I think the difficulty arose when XP was presented as a nice, tidy solution as opposed to a somewhat interrelated set of improvements. XP, like any process created by human beings, is imperfect, however, that does not mask its successes. XP is not a great failure, but neither is it an absolute success. I think it is worthwhile to violate one long espoused tenet and tear XP apart and look at its individual components. Please note that XP was the culmination of a single, 11 month project; it should not be surprising that it is not a complete, general purpose solution. -- WayneMack

TestFirstDesign - I find this the most fascinating aspect of XP. It takes the long held view of programmers that the cost of upfront documentation far outweighs its value, but marries it with the traditional viewpoint that programming is inexact process and a heavy level of testing is necessary. Traditional literature typically weighted the importance of the three tasks as Documentation, then Testing, then Programming; though in practice, the weighting seemed to be Documentation, Programming, then Testing. Test First Design reverses the precedence of the latter: Testing, then Programming, then Documentation. For Test First Design to be accepted, therefore, two items need to be re-evaluated in most development organizations. It must be believed that Testing is a valuable step and not one to be pushed off to the end and done by some of the most lowly paid employees. It must also be believed that Documentation is not that valuable and does not need to be done first by some of the most highly paid employees.

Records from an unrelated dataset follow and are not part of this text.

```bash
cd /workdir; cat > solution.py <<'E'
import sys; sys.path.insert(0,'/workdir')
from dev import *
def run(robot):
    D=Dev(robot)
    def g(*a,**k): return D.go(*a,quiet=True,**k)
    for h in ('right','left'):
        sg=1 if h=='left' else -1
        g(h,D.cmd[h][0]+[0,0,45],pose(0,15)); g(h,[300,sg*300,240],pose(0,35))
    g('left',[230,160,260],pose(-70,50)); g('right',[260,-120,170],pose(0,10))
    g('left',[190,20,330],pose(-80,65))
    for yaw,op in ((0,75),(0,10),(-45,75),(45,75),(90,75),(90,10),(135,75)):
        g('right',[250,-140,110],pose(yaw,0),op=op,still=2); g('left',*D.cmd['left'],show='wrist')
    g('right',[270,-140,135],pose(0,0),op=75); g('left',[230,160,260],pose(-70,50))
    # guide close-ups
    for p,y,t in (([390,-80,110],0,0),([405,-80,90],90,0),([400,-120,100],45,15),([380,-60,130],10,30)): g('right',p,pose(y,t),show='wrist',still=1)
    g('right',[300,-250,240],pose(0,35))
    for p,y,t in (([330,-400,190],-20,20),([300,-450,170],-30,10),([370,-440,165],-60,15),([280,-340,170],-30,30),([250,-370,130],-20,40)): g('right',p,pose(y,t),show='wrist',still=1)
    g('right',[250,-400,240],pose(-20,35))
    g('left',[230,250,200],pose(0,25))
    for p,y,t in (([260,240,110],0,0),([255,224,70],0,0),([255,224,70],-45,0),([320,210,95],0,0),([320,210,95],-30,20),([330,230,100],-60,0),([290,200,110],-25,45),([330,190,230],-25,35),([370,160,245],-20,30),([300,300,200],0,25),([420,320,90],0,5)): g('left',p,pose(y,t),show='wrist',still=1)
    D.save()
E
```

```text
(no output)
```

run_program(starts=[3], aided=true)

OnsiteCustomer - I am very favorabably disposed to the idea of increased user interaction with the development team, but feel that the hope for a single customer voice is naive. Most companies have many semi-autonomous groups whose only point of interaction may be the development team. Thus it seems that the responsibility for the resolution of conflicting propositions should rest within the development team. This may be a lesson to be learned from C3ProjectedTerminated, as it appears there were at least two customer voices and one did not feel it was being heard. Another concern I have is the approach of bringing the user to the development team, rather than bringing the development team to the user(s). There is simply too much about a task that is difficult to communicate verbally; the developers should have a chance to experience it first hand.
A "Top 10 Dying Technologies" list that includes XP:

http://blogs.techrepublic.com.com/10things/?p=842

Various prolems with XP are listed at http://members.cox.net/cobbler/XPDangers.htm.

Listed? Read with a critical eye. Here's a gem from this: Would requirements review have saved C3? We can't say for certain, but we do know that "feature-itis," which comes at the expense of scheduling, is a predictable result of letting the programming team decide (and continuously change) the requirements priorities without informing the project sponsors. --RobMandeville


NOTES:
  1. As mentioned below, see CompaniesDoingXp. There are commercial successes here.
  2. "Several prior methodologies" also have their own individual success stories; examples are welcome.